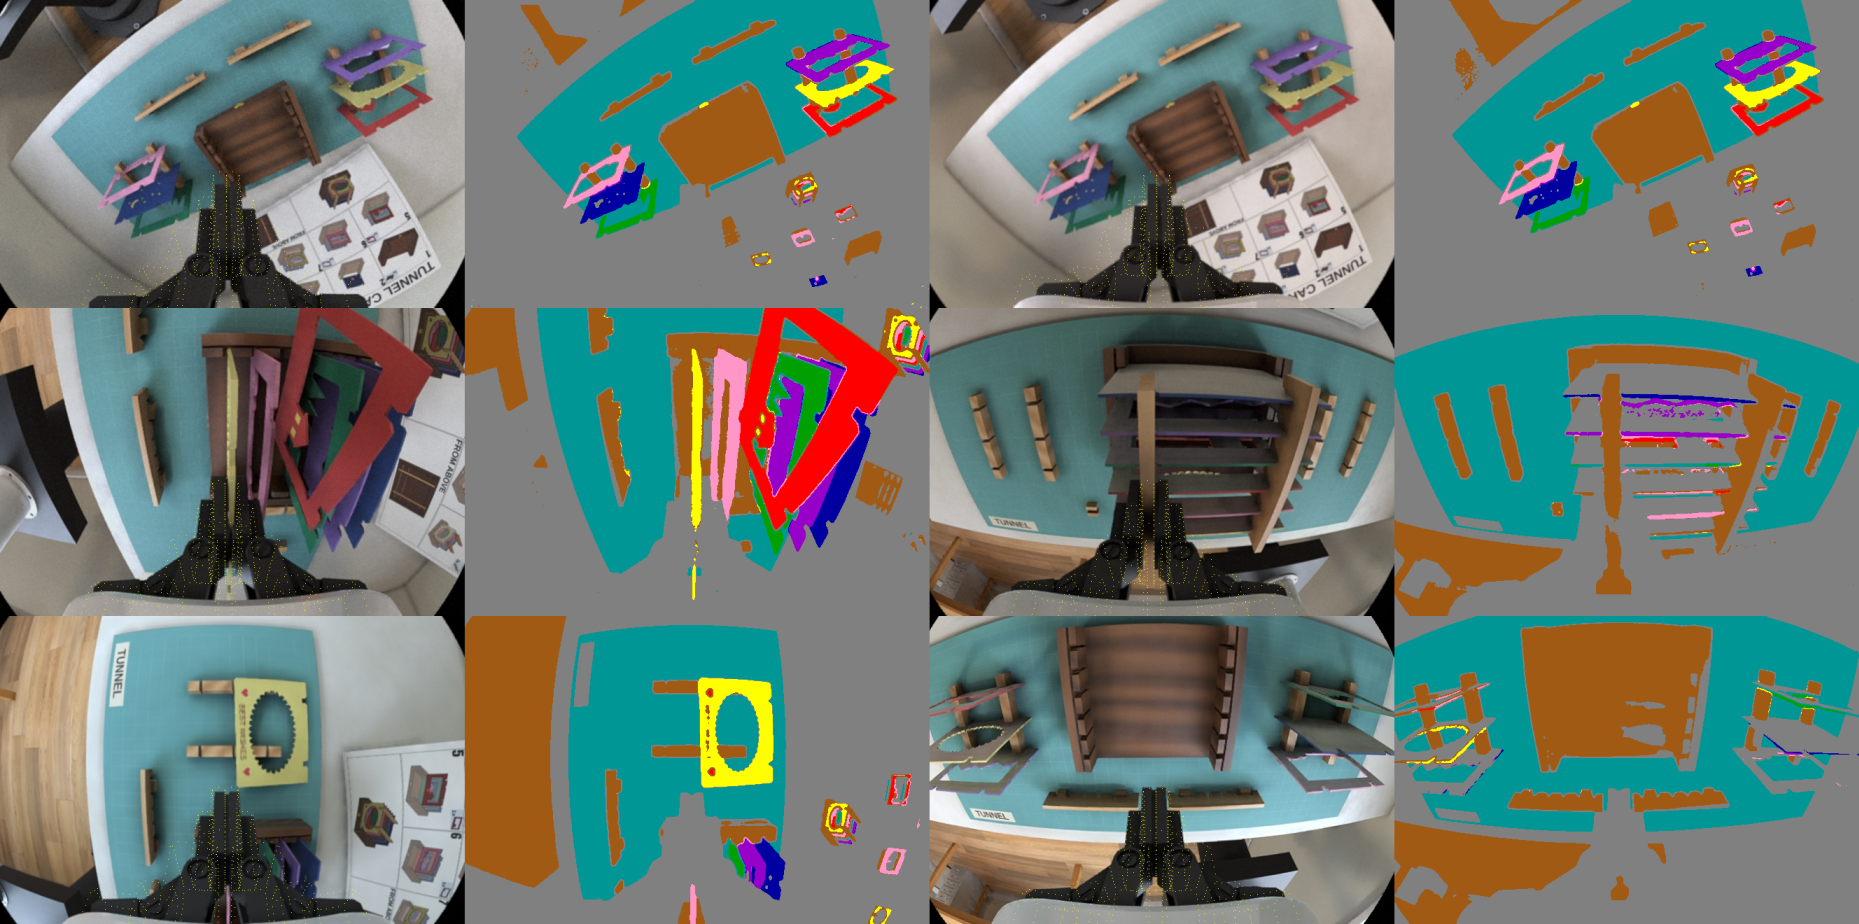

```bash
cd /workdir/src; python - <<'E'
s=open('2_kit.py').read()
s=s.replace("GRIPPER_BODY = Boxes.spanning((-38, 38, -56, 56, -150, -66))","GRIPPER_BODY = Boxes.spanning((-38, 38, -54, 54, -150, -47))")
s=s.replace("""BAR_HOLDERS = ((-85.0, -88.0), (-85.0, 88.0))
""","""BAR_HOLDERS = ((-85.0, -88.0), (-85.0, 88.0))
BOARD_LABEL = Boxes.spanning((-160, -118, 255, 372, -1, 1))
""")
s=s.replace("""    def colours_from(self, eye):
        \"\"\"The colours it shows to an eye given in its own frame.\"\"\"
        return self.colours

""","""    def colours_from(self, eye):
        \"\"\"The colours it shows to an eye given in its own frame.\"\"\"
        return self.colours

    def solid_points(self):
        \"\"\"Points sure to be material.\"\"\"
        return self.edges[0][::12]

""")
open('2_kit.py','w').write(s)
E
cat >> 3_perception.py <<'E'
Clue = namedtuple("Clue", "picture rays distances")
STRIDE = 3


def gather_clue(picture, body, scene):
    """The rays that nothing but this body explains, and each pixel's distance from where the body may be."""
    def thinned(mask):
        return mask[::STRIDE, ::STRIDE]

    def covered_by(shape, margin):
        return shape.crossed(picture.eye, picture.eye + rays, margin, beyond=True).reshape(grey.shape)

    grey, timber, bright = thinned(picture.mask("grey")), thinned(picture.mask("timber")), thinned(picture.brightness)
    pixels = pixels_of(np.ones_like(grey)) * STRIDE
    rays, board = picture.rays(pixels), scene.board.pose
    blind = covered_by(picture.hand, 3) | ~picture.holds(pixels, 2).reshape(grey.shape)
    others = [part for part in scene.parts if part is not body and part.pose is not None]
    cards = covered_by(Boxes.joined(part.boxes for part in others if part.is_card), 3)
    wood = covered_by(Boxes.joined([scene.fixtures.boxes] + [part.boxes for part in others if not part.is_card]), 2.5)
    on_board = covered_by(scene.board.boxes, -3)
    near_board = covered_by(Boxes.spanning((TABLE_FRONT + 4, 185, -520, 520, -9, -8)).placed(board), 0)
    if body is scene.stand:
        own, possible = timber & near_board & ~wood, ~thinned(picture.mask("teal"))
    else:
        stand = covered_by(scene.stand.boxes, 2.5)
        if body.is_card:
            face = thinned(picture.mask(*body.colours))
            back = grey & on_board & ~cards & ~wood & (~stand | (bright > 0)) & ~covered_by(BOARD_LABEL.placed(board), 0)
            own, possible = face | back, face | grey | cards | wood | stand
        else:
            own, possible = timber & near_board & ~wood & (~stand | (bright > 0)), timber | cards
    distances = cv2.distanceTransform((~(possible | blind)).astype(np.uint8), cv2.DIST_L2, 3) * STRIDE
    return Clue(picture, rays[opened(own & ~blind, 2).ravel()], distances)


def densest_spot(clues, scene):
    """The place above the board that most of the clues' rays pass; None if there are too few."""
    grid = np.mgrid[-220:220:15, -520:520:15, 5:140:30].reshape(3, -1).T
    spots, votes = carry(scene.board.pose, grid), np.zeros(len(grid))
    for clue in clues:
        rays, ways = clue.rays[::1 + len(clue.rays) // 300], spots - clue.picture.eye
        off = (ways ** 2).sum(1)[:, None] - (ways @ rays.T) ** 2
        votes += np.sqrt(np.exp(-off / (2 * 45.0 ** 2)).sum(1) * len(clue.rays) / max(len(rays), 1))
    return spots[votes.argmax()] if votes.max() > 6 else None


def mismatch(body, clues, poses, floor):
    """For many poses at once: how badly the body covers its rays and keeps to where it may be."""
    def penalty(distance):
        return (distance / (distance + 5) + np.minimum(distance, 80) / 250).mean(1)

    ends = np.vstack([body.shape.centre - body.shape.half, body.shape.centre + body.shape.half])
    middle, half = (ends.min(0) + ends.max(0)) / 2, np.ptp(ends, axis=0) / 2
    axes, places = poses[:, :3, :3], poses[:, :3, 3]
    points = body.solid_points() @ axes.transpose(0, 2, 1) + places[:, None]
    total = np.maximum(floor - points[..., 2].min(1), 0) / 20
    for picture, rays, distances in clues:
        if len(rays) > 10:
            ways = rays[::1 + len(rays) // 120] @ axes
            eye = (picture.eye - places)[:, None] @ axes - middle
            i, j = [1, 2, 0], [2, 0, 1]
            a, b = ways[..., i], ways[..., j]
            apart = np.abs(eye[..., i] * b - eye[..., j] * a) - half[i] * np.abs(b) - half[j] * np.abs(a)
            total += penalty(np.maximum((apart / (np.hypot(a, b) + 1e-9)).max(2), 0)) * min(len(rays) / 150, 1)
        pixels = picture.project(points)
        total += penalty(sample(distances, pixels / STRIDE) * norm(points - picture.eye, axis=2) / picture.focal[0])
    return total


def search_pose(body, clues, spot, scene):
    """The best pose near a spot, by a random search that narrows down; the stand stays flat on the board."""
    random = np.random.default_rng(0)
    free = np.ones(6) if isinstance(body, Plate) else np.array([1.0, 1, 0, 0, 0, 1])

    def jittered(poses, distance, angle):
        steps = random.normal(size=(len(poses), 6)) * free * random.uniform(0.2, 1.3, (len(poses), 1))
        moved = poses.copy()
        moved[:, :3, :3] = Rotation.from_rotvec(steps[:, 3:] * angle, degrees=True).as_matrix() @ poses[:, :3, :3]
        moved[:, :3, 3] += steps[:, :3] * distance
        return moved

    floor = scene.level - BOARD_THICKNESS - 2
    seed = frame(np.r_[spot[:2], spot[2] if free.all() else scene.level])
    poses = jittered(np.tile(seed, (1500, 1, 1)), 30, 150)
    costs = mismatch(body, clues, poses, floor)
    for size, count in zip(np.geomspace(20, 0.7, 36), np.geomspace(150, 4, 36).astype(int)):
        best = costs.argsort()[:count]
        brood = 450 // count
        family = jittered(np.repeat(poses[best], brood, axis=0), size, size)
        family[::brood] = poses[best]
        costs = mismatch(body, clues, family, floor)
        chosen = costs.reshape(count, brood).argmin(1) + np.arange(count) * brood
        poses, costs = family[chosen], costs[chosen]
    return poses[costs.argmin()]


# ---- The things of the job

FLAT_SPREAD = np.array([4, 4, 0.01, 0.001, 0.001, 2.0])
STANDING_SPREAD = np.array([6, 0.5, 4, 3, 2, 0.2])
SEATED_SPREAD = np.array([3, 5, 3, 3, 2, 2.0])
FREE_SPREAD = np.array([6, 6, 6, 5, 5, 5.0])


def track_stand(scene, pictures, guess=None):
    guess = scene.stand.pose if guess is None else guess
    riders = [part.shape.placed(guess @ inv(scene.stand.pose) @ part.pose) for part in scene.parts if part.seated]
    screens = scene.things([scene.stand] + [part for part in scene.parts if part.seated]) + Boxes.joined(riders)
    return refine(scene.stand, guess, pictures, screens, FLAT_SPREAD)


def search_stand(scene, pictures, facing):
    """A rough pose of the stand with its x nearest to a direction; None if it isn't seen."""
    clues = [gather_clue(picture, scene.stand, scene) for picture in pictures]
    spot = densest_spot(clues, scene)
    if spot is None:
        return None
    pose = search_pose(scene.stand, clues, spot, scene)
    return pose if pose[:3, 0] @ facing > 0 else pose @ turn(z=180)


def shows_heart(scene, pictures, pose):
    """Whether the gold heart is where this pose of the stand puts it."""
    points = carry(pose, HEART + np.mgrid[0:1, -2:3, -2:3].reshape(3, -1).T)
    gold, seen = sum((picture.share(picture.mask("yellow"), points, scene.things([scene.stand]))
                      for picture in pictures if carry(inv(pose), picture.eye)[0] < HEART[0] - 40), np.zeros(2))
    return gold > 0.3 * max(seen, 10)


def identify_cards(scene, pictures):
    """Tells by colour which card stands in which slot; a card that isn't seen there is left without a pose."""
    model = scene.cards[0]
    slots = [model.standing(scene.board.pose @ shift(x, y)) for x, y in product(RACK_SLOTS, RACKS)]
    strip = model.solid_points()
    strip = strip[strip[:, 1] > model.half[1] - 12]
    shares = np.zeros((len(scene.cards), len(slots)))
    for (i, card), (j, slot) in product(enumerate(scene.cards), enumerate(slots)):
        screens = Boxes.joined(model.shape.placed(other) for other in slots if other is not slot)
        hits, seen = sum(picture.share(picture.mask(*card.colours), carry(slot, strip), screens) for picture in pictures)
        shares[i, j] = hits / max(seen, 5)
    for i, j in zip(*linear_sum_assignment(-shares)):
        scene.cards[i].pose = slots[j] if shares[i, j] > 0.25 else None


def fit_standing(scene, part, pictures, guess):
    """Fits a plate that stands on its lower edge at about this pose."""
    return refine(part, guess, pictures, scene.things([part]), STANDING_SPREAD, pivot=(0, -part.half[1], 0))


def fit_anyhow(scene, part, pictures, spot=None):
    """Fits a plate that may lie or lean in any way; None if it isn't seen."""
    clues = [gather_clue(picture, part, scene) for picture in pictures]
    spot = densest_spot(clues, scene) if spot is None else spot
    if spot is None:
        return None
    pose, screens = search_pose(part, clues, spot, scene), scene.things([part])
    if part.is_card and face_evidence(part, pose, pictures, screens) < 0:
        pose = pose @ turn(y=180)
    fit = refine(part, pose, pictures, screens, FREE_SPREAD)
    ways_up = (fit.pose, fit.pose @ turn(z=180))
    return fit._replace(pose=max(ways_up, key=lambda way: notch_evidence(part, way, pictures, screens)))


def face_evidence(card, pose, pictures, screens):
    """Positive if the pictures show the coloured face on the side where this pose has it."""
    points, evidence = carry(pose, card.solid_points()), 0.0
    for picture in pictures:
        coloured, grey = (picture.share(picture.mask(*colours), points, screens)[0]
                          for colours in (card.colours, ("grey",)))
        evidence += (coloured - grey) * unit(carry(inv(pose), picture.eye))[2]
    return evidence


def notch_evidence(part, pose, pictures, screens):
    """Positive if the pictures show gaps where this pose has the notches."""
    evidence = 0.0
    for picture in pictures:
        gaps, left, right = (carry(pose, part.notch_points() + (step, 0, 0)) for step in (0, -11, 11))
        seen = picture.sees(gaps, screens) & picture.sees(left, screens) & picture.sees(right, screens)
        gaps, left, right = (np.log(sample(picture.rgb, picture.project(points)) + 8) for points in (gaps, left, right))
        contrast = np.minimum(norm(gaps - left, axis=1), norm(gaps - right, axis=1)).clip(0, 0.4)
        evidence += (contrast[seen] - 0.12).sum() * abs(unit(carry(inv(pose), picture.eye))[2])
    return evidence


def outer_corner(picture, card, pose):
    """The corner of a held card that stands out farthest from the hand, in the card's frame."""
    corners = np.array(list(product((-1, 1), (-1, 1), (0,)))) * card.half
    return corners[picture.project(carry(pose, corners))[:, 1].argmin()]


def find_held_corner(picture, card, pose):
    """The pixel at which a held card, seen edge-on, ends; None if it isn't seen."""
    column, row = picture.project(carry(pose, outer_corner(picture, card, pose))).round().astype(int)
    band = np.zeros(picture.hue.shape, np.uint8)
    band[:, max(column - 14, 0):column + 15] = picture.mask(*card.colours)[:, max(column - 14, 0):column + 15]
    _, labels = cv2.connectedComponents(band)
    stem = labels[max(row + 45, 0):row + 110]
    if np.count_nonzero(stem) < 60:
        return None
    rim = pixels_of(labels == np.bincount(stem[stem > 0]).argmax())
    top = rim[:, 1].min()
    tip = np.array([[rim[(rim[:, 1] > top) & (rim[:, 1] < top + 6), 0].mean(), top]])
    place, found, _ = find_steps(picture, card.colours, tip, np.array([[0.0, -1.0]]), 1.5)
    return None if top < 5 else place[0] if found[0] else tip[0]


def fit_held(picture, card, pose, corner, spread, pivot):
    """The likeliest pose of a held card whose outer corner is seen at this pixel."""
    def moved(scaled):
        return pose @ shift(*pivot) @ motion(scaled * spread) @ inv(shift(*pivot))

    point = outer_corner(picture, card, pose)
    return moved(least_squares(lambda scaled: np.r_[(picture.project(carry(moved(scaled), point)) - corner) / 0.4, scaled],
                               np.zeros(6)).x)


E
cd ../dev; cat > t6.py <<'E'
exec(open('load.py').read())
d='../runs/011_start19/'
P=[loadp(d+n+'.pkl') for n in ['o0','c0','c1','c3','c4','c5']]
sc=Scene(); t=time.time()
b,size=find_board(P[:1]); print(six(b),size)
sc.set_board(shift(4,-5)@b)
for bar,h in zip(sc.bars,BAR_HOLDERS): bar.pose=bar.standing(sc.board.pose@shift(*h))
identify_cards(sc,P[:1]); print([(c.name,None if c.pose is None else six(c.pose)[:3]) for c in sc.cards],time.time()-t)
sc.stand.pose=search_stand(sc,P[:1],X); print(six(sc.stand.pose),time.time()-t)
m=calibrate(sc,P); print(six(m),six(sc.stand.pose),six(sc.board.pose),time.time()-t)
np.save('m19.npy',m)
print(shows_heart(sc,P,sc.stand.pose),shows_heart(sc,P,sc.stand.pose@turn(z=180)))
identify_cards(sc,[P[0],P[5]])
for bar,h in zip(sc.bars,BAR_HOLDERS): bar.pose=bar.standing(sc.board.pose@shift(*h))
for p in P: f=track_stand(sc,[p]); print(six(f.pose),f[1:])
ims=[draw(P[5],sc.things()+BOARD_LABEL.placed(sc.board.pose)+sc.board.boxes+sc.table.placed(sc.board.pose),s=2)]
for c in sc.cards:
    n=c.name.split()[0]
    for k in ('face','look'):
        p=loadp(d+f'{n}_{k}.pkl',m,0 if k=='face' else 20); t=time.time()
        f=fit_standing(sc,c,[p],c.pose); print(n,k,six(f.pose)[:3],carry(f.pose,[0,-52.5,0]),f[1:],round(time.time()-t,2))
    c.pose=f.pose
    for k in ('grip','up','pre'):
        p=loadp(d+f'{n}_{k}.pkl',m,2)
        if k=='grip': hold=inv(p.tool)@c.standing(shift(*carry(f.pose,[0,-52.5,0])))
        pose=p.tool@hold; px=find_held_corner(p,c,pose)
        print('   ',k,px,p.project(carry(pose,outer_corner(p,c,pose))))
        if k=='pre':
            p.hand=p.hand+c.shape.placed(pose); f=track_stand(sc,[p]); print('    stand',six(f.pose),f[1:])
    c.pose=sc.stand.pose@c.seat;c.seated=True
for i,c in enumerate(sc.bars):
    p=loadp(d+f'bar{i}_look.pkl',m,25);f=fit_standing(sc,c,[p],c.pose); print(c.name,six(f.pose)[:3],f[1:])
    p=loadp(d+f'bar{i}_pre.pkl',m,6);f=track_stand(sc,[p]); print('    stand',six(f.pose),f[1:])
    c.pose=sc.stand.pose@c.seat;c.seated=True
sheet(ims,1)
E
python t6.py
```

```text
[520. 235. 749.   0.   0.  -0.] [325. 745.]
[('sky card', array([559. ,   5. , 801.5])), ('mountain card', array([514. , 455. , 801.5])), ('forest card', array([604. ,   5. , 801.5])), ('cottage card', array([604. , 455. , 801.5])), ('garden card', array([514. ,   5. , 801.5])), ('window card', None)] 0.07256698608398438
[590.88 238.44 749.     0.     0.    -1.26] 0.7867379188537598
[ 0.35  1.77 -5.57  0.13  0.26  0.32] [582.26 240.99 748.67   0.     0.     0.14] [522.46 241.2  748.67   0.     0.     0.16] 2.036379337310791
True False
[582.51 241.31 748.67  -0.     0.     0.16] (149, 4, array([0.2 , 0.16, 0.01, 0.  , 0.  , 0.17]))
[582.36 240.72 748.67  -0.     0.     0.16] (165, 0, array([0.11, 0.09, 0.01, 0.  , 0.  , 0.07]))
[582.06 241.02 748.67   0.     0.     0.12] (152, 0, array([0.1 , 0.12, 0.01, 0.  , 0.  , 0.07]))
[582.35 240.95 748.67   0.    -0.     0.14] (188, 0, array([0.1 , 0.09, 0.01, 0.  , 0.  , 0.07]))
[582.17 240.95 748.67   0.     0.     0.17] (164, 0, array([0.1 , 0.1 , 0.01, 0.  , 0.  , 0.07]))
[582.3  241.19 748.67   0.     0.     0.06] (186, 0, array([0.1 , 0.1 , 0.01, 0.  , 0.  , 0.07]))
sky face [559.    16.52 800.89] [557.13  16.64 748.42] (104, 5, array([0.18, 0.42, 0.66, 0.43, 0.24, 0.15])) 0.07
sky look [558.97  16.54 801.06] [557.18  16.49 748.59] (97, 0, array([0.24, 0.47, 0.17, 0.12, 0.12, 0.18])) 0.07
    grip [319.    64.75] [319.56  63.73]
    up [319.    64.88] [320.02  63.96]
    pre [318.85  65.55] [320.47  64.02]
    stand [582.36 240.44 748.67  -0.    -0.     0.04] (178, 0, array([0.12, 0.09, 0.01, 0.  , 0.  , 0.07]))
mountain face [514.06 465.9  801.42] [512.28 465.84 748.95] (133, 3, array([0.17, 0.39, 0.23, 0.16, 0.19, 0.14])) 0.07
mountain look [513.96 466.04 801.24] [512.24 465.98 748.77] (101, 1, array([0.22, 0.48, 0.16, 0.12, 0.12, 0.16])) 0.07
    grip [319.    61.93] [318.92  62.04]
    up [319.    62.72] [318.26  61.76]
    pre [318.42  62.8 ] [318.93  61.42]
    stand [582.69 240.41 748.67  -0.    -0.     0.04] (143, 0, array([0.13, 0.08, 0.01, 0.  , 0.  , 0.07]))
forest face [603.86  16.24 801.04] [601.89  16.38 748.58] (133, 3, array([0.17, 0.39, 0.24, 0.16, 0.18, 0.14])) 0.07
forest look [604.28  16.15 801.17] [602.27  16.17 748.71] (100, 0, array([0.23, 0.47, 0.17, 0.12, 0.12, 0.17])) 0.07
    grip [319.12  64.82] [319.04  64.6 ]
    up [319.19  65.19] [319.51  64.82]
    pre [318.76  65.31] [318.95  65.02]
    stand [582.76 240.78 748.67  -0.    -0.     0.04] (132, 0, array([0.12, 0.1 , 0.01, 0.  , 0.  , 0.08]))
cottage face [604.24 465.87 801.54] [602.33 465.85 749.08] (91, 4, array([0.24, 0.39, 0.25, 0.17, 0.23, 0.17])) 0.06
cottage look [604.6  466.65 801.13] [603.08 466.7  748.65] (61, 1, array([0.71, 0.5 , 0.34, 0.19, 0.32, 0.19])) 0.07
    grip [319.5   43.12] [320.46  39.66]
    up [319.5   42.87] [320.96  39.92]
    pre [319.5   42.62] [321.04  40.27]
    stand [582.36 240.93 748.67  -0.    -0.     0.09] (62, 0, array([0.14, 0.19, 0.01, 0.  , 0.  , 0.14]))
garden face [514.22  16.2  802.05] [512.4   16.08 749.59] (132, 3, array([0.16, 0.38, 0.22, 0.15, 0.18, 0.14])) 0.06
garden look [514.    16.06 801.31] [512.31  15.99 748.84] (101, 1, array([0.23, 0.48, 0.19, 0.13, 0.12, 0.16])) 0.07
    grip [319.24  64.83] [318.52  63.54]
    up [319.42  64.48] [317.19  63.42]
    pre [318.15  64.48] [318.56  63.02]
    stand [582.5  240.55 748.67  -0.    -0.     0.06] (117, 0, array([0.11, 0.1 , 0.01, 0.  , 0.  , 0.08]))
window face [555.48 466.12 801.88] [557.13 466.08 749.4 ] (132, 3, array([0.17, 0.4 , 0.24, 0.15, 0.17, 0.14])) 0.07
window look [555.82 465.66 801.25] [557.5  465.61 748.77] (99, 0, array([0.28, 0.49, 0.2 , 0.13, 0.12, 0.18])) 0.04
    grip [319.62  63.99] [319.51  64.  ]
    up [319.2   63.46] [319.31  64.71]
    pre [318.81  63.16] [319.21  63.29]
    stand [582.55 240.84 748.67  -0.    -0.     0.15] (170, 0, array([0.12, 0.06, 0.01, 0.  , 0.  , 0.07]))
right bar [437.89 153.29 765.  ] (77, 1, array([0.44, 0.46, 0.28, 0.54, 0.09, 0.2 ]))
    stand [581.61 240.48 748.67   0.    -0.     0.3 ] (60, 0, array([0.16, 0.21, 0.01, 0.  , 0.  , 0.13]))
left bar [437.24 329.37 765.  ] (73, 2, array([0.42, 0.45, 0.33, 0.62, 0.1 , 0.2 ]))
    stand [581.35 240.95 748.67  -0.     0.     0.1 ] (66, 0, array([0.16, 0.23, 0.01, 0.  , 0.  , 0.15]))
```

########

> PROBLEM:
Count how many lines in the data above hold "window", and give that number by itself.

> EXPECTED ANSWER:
3